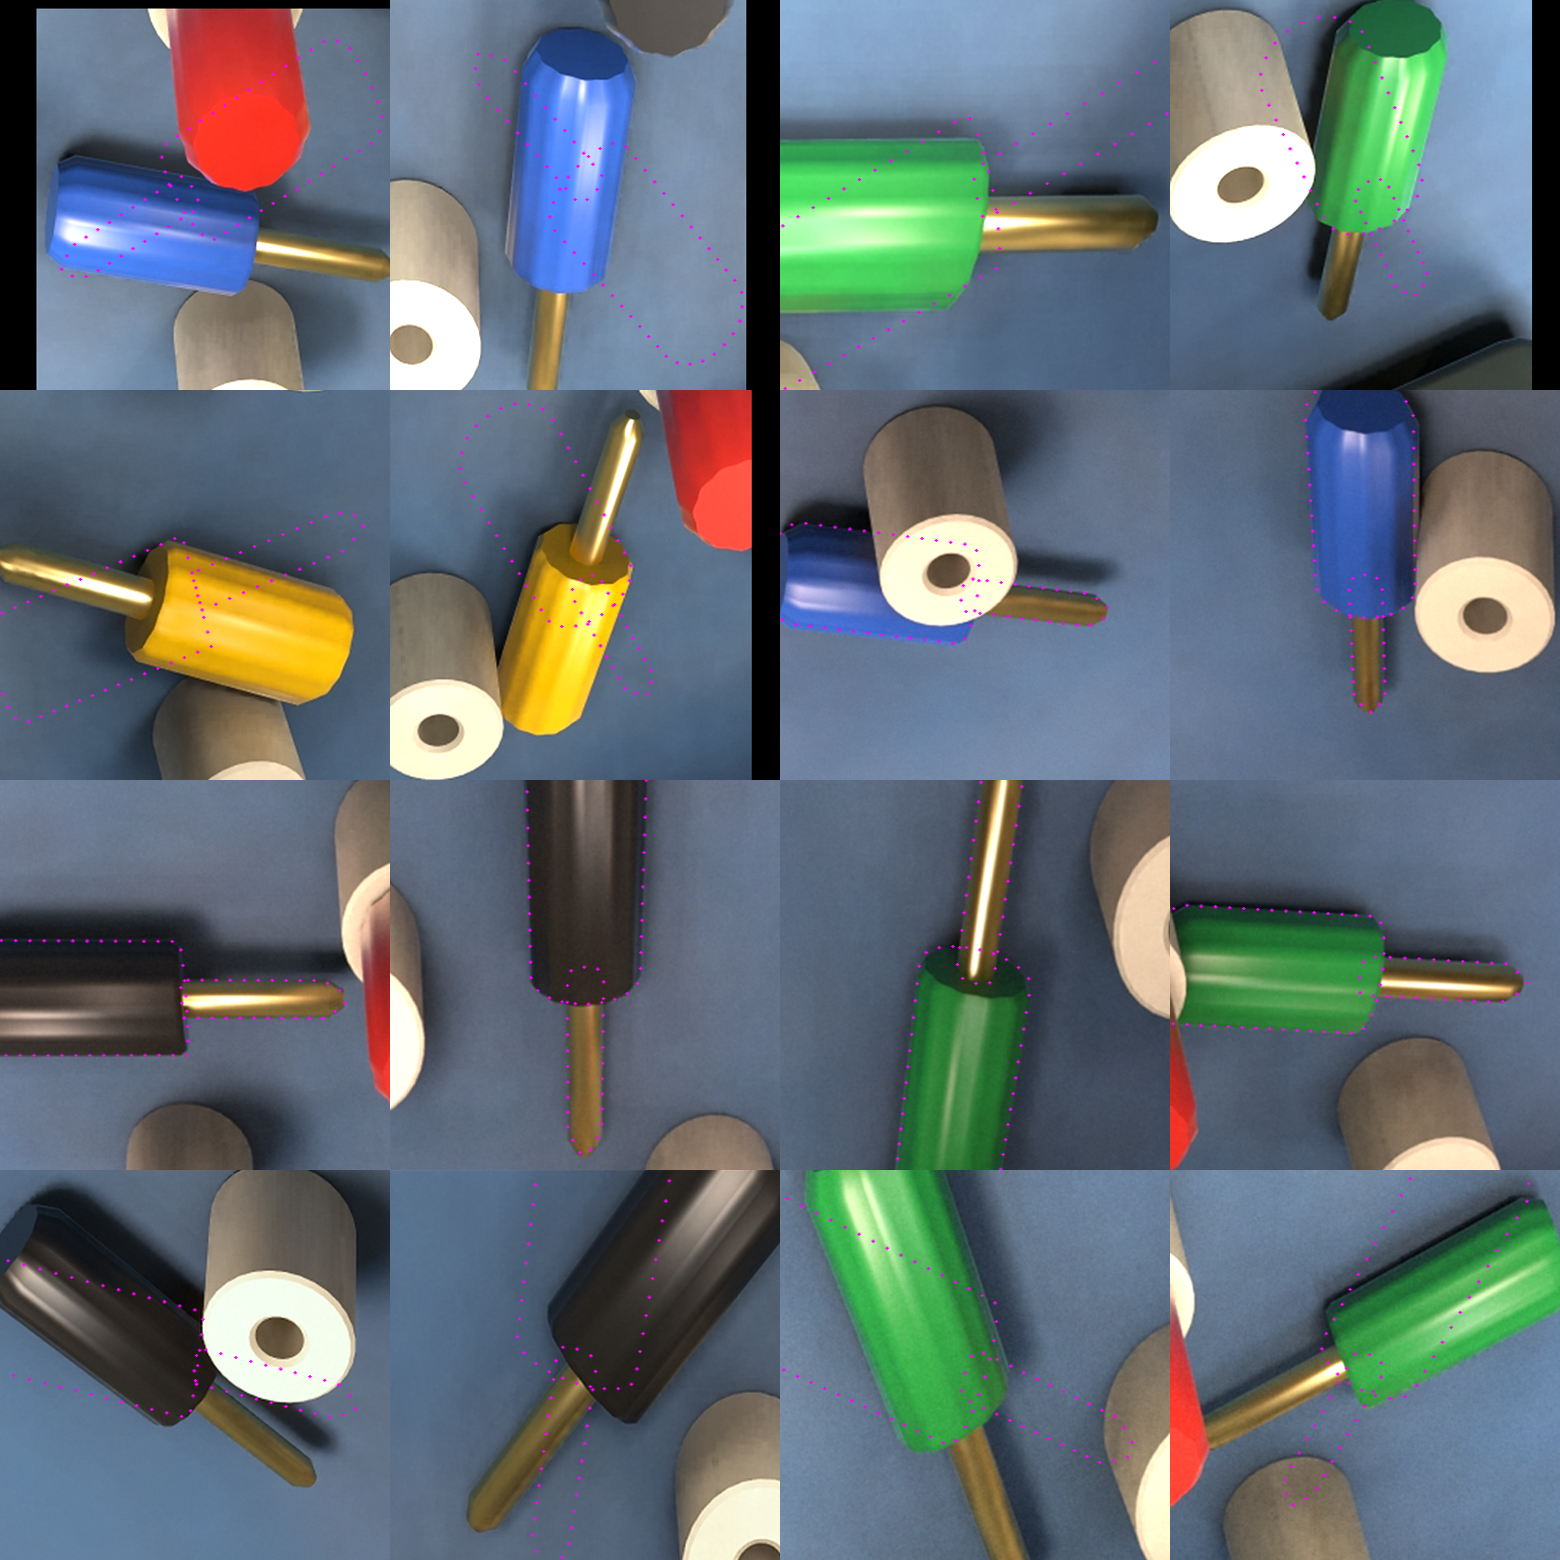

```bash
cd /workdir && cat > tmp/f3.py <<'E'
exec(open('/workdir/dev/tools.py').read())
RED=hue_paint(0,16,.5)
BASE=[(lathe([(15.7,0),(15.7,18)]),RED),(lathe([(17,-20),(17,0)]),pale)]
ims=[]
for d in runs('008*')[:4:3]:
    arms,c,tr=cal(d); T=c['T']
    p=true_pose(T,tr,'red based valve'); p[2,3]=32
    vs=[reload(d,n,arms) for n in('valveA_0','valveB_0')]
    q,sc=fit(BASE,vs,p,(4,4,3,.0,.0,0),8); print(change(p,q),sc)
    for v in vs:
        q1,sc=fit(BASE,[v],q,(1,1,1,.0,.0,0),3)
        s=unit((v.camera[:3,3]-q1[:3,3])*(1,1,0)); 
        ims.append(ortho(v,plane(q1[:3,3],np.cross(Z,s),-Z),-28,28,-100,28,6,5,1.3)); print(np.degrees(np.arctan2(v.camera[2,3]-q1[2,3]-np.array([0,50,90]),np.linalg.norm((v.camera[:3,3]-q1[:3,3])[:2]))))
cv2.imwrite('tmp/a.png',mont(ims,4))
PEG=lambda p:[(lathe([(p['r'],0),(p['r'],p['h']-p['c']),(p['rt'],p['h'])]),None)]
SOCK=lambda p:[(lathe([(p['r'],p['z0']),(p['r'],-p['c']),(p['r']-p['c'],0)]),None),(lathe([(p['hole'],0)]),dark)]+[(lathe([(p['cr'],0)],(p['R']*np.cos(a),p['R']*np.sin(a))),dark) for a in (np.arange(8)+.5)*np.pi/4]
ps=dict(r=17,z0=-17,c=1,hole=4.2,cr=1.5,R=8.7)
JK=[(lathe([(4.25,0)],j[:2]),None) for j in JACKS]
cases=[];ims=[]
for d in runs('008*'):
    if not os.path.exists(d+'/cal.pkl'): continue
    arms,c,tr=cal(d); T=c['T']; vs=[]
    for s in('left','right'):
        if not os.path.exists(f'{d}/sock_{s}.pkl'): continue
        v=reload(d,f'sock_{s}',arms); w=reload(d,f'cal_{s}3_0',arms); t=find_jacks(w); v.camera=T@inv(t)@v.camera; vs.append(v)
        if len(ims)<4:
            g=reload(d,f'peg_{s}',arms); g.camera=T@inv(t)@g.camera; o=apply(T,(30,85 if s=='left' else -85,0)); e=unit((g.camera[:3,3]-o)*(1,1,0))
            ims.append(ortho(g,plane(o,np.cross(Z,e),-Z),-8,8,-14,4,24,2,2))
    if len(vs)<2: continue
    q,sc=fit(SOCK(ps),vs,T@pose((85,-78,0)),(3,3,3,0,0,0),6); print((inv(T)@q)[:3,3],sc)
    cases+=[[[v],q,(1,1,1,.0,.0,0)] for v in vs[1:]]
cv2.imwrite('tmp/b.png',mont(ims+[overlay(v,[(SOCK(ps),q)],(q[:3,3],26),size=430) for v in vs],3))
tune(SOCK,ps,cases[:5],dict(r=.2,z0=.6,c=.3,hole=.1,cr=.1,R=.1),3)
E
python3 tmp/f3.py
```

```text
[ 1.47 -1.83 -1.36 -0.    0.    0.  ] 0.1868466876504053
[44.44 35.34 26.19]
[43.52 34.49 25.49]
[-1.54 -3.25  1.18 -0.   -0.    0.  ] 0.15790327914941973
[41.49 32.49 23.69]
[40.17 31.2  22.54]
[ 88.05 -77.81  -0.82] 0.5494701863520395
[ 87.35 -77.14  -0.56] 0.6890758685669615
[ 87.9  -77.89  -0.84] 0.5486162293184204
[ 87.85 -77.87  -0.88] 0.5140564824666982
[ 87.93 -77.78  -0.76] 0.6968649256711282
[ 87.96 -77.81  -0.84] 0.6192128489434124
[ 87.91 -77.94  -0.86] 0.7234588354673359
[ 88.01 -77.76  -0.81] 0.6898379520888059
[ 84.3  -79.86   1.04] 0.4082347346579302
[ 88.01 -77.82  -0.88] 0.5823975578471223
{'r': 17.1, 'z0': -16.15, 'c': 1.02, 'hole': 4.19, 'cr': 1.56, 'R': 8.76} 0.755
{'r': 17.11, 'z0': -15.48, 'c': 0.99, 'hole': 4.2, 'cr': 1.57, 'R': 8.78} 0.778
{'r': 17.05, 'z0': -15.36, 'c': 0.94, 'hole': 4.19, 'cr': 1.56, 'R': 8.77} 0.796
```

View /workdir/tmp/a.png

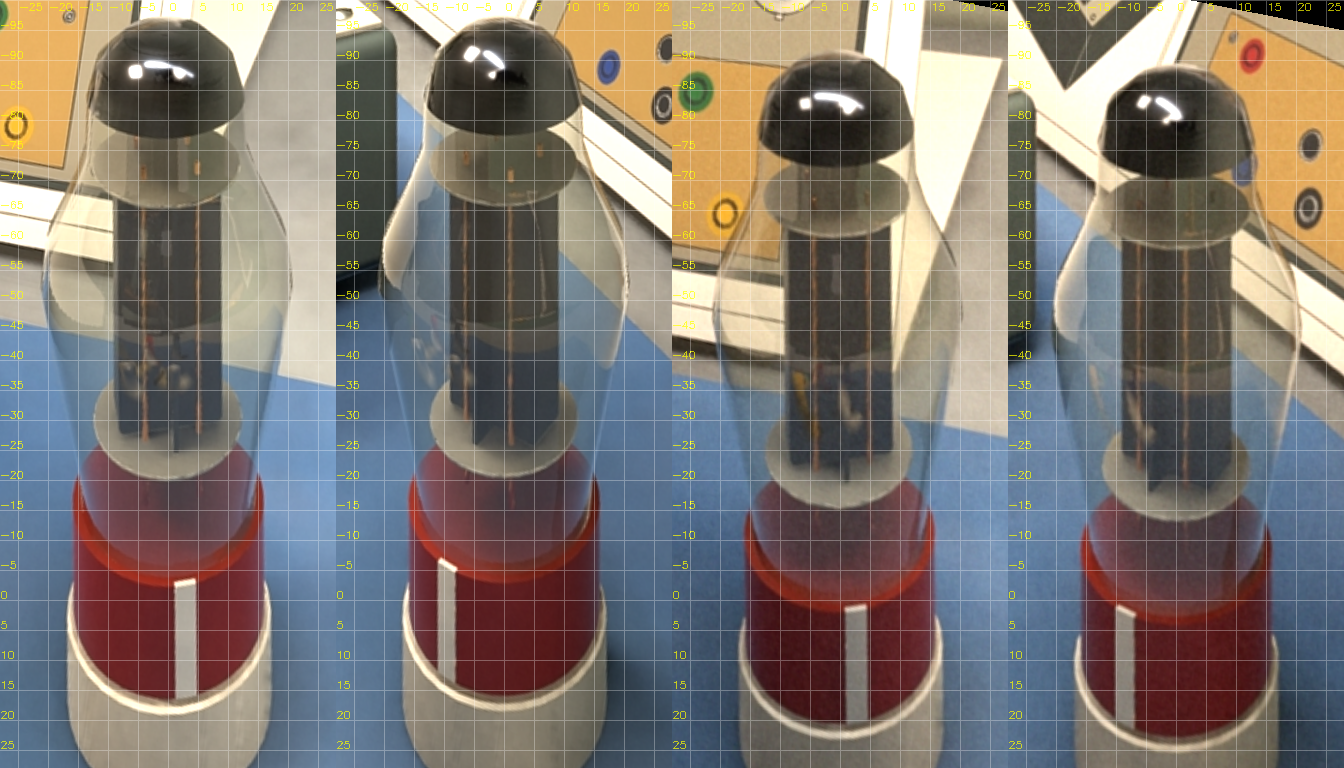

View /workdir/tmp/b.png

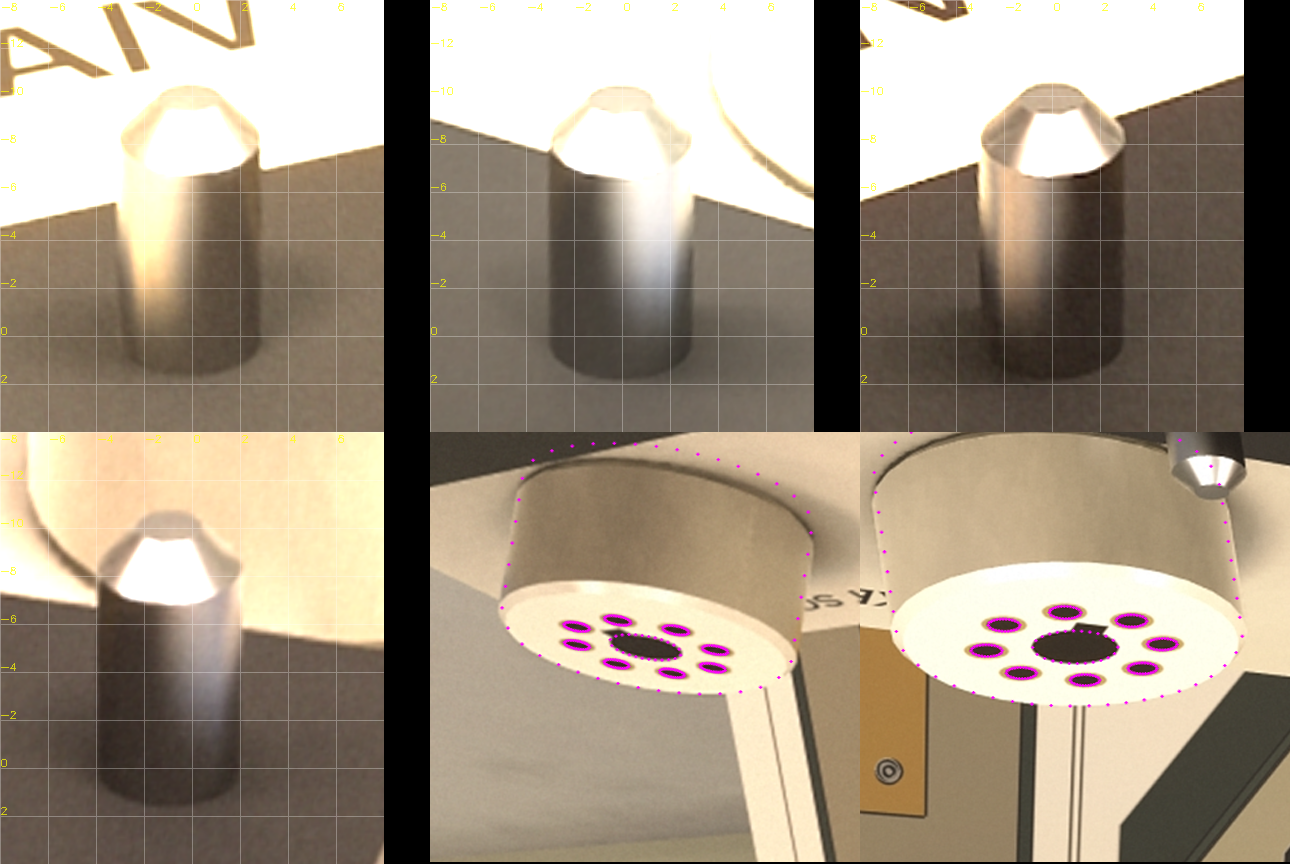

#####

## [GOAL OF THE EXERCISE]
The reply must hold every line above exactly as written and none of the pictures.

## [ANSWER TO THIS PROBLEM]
```bash
cd /workdir && cat > tmp/f3.py <<'E'
exec(open('/workdir/dev/tools.py').read())
RED=hue_paint(0,16,.5)
BASE=[(lathe([(15.7,0),(15.7,18)]),RED),(lathe([(17,-20),(17,0)]),pale)]
ims=[]
for d in runs('008*')[:4:3]:
    arms,c,tr=cal(d); T=c['T']
    p=true_pose(T,tr,'red based valve'); p[2,3]=32
    vs=[reload(d,n,arms) for n in('valveA_0','valveB_0')]
    q,sc=fit(BASE,vs,p,(4,4,3,.0,.0,0),8); print(change(p,q),sc)
    for v in vs:
        q1,sc=fit(BASE,[v],q,(1,1,1,.0,.0,0),3)
        s=unit((v.camera[:3,3]-q1[:3,3])*(1,1,0)); 
        ims.append(ortho(v,plane(q1[:3,3],np.cross(Z,s),-Z),-28,28,-100,28,6,5,1.3)); print(np.degrees(np.arctan2(v.camera[2,3]-q1[2,3]-np.array([0,50,90]),np.linalg.norm((v.camera[:3,3]-q1[:3,3])[:2]))))
cv2.imwrite('tmp/a.png',mont(ims,4))
PEG=lambda p:[(lathe([(p['r'],0),(p['r'],p['h']-p['c']),(p['rt'],p['h'])]),None)]
SOCK=lambda p:[(lathe([(p['r'],p['z0']),(p['r'],-p['c']),(p['r']-p['c'],0)]),None),(lathe([(p['hole'],0)]),dark)]+[(lathe([(p['cr'],0)],(p['R']*np.cos(a),p['R']*np.sin(a))),dark) for a in (np.arange(8)+.5)*np.pi/4]
ps=dict(r=17,z0=-17,c=1,hole=4.2,cr=1.5,R=8.7)
JK=[(lathe([(4.25,0)],j[:2]),None) for j in JACKS]
cases=[];ims=[]
for d in runs('008*'):
    if not os.path.exists(d+'/cal.pkl'): continue
    arms,c,tr=cal(d); T=c['T']; vs=[]
    for s in('left','right'):
        if not os.path.exists(f'{d}/sock_{s}.pkl'): continue
        v=reload(d,f'sock_{s}',arms); w=reload(d,f'cal_{s}3_0',arms); t=find_jacks(w); v.camera=T@inv(t)@v.camera; vs.append(v)
        if len(ims)<4:
            g=reload(d,f'peg_{s}',arms); g.camera=T@inv(t)@g.camera; o=apply(T,(30,85 if s=='left' else -85,0)); e=unit((g.camera[:3,3]-o)*(1,1,0))
            ims.append(ortho(g,plane(o,np.cross(Z,e),-Z),-8,8,-14,4,24,2,2))
    if len(vs)<2: continue
    q,sc=fit(SOCK(ps),vs,T@pose((85,-78,0)),(3,3,3,0,0,0),6); print((inv(T)@q)[:3,3],sc)
    cases+=[[[v],q,(1,1,1,.0,.0,0)] for v in vs[1:]]
cv2.imwrite('tmp/b.png',mont(ims+[overlay(v,[(SOCK(ps),q)],(q[:3,3],26),size=430) for v in vs],3))
tune(SOCK,ps,cases[:5],dict(r=.2,z0=.6,c=.3,hole=.1,cr=.1,R=.1),3)
E
python3 tmp/f3.py
```

```text
[ 1.47 -1.83 -1.36 -0.    0.    0.  ] 0.1868466876504053
[44.44 35.34 26.19]
[43.52 34.49 25.49]
[-1.54 -3.25  1.18 -0.   -0.    0.  ] 0.15790327914941973
[41.49 32.49 23.69]
[40.17 31.2  22.54]
[ 88.05 -77.81  -0.82] 0.5494701863520395
[ 87.35 -77.14  -0.56] 0.6890758685669615
[ 87.9  -77.89  -0.84] 0.5486162293184204
[ 87.85 -77.87  -0.88] 0.5140564824666982
[ 87.93 -77.78  -0.76] 0.6968649256711282
[ 87.96 -77.81  -0.84] 0.6192128489434124
[ 87.91 -77.94  -0.86] 0.7234588354673359
[ 88.01 -77.76  -0.81] 0.6898379520888059
[ 84.3  -79.86   1.04] 0.4082347346579302
[ 88.01 -77.82  -0.88] 0.5823975578471223
{'r': 17.1, 'z0': -16.15, 'c': 1.02, 'hole': 4.19, 'cr': 1.56, 'R': 8.76} 0.755
{'r': 17.11, 'z0': -15.48, 'c': 0.99, 'hole': 4.2, 'cr': 1.57, 'R': 8.78} 0.778
{'r': 17.05, 'z0': -15.36, 'c': 0.94, 'hole': 4.19, 'cr': 1.56, 'R': 8.77} 0.796
```

View /workdir/tmp/a.png


View /workdir/tmp/b.png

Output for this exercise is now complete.